Ross, who became the organization’s executive director in November 2015, says the “strategic assistance” and incubator programs were a natural evolution in Federated Charities’ mission, which has always been to identify what the community needs and then try to meet those needs. “You save 40 percent in rent that you can use for programming,” she says, referring to the organization’s tenant program, which dates to World War II. “But what are the things that we can do as an organization to help you function more effectively?”
In April, the organization held the first in its quarterly series of professional development classes. An ad on social media for the event pitched it like a master class in how to get a successful nonprofit off the ground. In an interview, Ross—who founded and operated Cakes for Cause at Moxie Bakery for five years until 2013—says it’s not easy to navigate the many layers of setting up and keeping afloat a nonprofit. But that should not stand in the way of a good idea.
“Because you are going to put the next great program out there in Frederick,” says Ross. “And that’s the program that everybody in Frederick needs. Don’t we have a responsibility to try and help you get there?”
Alecks Ferguson, education and events coordinator at Common Market food co-op, which partners with Federated Charities to deliver food and cooking classes at the Housing Authority of Frederick, echoes Ross. “What is unique about this organization is that they conduct nonprofit work in its budding stages, first recognizing potential that often starts small, but blossoms into a project that becomes integral to the community,” Ferguson says.
An example is how Federated Charities partnered recently with the fledgling Children of Incarcerated Parents Partnership, a nonprofit founded a few years ago to assist Frederick County kids whose parents are imprisoned. Federated Charities provided one-time grants from its emergency fund to the nonprofit’s clients to purchase a uniform and a vacuum cleaner to help them get or stay employed. “I think of them as the umbrella under which nonprofits like mine can get needed expertise and services,” says Shari Scher, the group’s president.
On the Radar
Federated Charities’ role in the community functions largely under the radar—unless you have needed a pair of crutches, Ross jokes. “We’re here for the thing that you didn’t expect when you woke up this morning,” she says, referring to the slogan of the organization’s medical equipment loan closet, which lends about 1,000 crutches, wheelchairs and bedside commodes every year. “And I would say the same thing about our strategic assistance is that we’re here for the last thing that you expected to have to deal with as a nonprofit.”

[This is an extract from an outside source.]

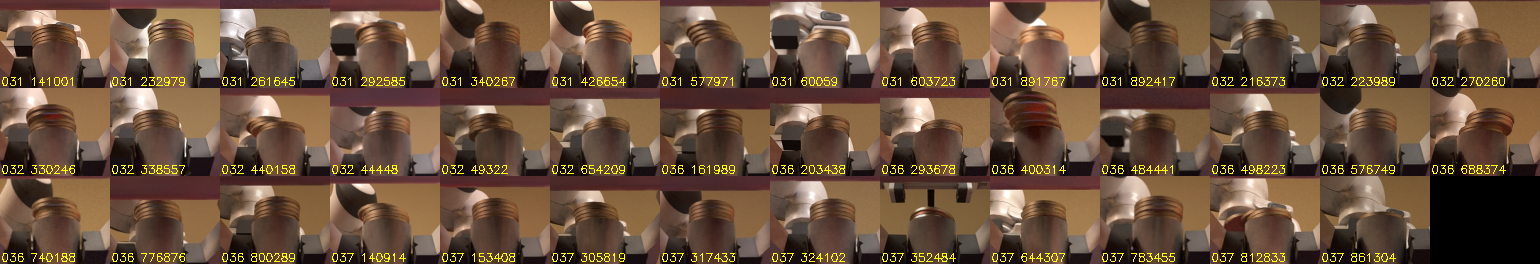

Truby LaGarde, a longtime member of the Federated Charities board of directors, sees the pivot to a more hands-on approach toward cultivating nonprofits is a healthy one that might also raise the organization’s public profile. In that vein, the board also approved the 106-year-old organization’s first signature public event, “The Art of the Dog,” a dog-themed open house and silent auction on June 8. The renewed energy at Federated Charities—attributed by many to Ross—will “help people recognize what a gem they’ve got here in the community,” says LaGarde, whose mother used to sew for the Red Cross in the building and late in her life utilized the loan closet.
Since taking the helm, Ross has removed from storage a treasure of artifacts and images that help tell the story of Federated Charities. Now they are sprinkled around the rooms and hang on the walls, Ross says, “to have our tenants and visitors reminded that this isn’t just a random building that exists here. It exists here for a purpose.”